大旦那のちょっといい話:<細田安兵衛さんの巻(10)>【水羊羹・缶詰・もてなし】
■プロフィール
細田 安兵衛(ほそだ やすべえ)
榮太樓總本鋪 相談役。東都のれん会会長。茶道 宗遍流時習軒十一世家元。
1927年、東京日本橋に生まれる。慶應義塾幼稚舎から同大学(昭和25年)卒。
現在、東商名誉議員、全国観光土産品連盟会長のほか、和菓子業界や地元日本橋に関わる団体役員なども務めている。藍綬褒章、勲四等瑞宝章受章。

 

みよちゃん 7月に入りました。まもなく夏本番。今年もまた、あの蒸し暑さがやってくるかと思うと憂鬱ですが、夏だからこその楽しみがあるのも日本に生まれた幸せですよね。
(細田) そうそう。浴衣に、うちわ、西瓜(すいか)に花火……。日本には夏を楽しむ風物詩、暮らしの工夫がたくさんあるからね。菓子屋も、上生菓子に葛(くず)を使って涼しさを演出したりね。
みよちゃん 葛の透明感やツルンとしたのど越しが、いっとき暑さを忘れさせてくれます。
それから冷蔵庫で冷やしていただく水羊羹も、甘党が待ちわびる夏のご馳走です。お中元でいただくと、とっても嬉しい!
(細田) 水羊羹は江戸時代からあったお菓子だけど、普通の羊羹よりも水分が多い、やわらかい羊羹のことを言っていたようで、夏に冷やして食べるというイメージではなかったようだ。いまも、福井県あたりでは、浅い箱に流した水羊羹が冬のお菓子の定番となっているからね。

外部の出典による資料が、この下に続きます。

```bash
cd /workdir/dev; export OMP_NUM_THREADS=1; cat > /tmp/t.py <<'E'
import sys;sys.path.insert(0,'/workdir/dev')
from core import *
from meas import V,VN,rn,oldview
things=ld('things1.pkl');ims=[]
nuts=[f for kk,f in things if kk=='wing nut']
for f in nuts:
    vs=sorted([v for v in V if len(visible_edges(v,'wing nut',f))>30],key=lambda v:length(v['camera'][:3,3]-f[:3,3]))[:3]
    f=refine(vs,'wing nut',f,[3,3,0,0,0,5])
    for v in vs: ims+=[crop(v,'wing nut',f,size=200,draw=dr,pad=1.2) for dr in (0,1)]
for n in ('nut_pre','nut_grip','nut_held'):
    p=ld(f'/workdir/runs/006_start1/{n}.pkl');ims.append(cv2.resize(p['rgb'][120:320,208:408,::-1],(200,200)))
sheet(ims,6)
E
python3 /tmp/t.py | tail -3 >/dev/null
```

でも、いま「水羊羹」と言って、ほとんどの人が思い浮かべるのは、缶入りの水羊羹じゃないかな。
実は、あれは、戦後、冷蔵庫が大ブームとなって家庭に普及していったことで生まれたものなんだ。和菓子屋が、冷蔵庫に入れる菓子はないかと考えて、水羊羹を思いついたわけだ。で、作ってみると日持ちはいいし、形崩れも気にしなくていいし、何といっても冷たい水羊羹はおいしい。 「こりゃあ、いい!」ってんで、菓子屋はもちろん、お客さまも喜んでくださってね。
ちなみに、最初の頃、水羊羹の缶は缶切りで開けてたんだけど、知ってるかい?

みよちゃん 缶切りで!? 引っ張れば蓋が開くプルトップじゃなかったんですか。
(細田) いやいや、プルトップ方式の缶詰にしたのはうちが最初なんだ。お菓子を取り出すのに缶切りで開けるなんてヤボな話だと思ってね。それで、プルトップの特許使用許可をアメリカの会社から買って。
みよちゃん びっくり。私たちは細田さんのおかげで、缶切りを使わずに水羊羹をいただいているんですね。
(細田) いやいや、それがまた最近は別の問題が起きててね。
プルトップにしたのはいいんだけれど、あの方式だと缶のふちにギザギザが残らないから、缶に入ったまま食っちゃう人が出てきちゃった。
みよちゃん あー、確かに……。
(細田) 0907-1缶詰のアイデアも、プルトップのアイデアもよかったんだけど、まさか皿に移さずに食べるとは、想像もしなかった。スプーンまで添えて売っている菓子屋が悪いのかもしれないが、やはり器に出してこそ和菓子だと思うんだ。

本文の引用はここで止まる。